だから彼女たちが独立するときも応援しましたし、独立後も何度か仕事をしています。薬師丸は、私が監督した『キャバレー』(1986年)にウエートレス役で出ていますが、助演でも光る演技をしていましたね。
遠藤:『Wの悲劇』ではそれまで主演ばかりだった三田佳子さん(80才)が脇に回り、存在感を示して、日本アカデミー賞最優秀助演女優賞を獲得しました。それが43才のとき。

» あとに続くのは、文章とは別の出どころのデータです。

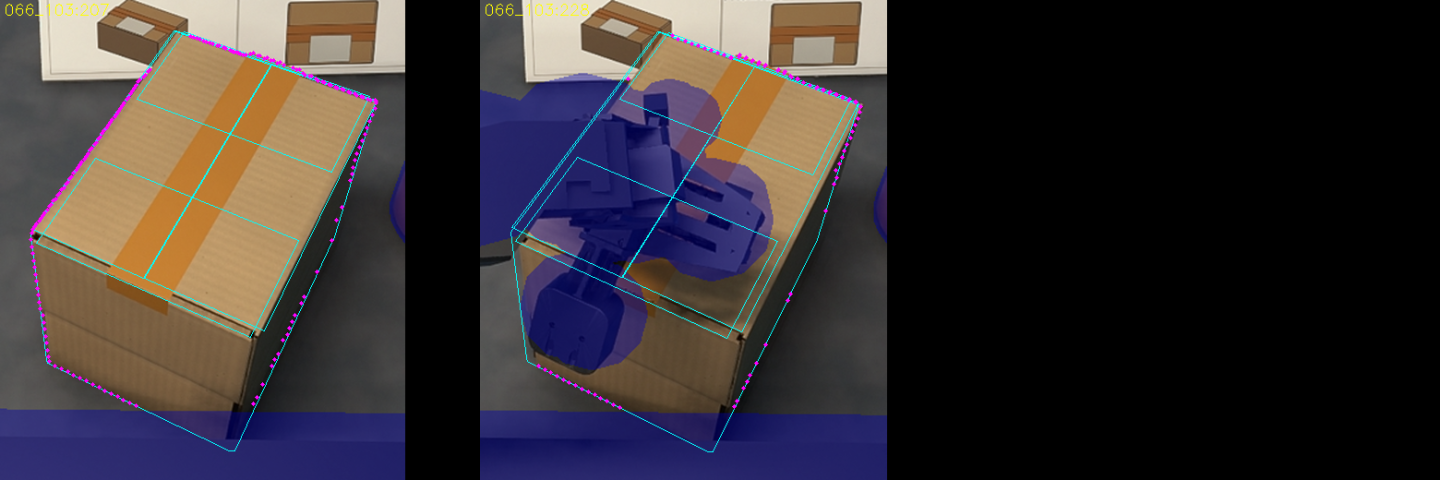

薬師丸さんは42才のとき、『ALWAYS 三丁目の夕日』(2005年)で日本アカデミー賞最優秀助演女優賞を獲りましたが、同じくらいの年齢での受賞は運命的なものを感じますね。
角川:1997年に私が監督をした『時をかける少女』では、知世にナレーションをしてもらっています。この試写会を見に来た薬師丸が私のところにつかつかと来て、「角川さん、今度、私を撮ってください」と言っていました。
その言葉が2020年に私が監督した『みをつくし料理帖』での薬師丸と典子との共演につながるのです。
3人三様の人生を歩んでいますが、そういえば3人とも離婚していますね。薬師丸のお相手はミュージシャン、知世はイラストレーター……。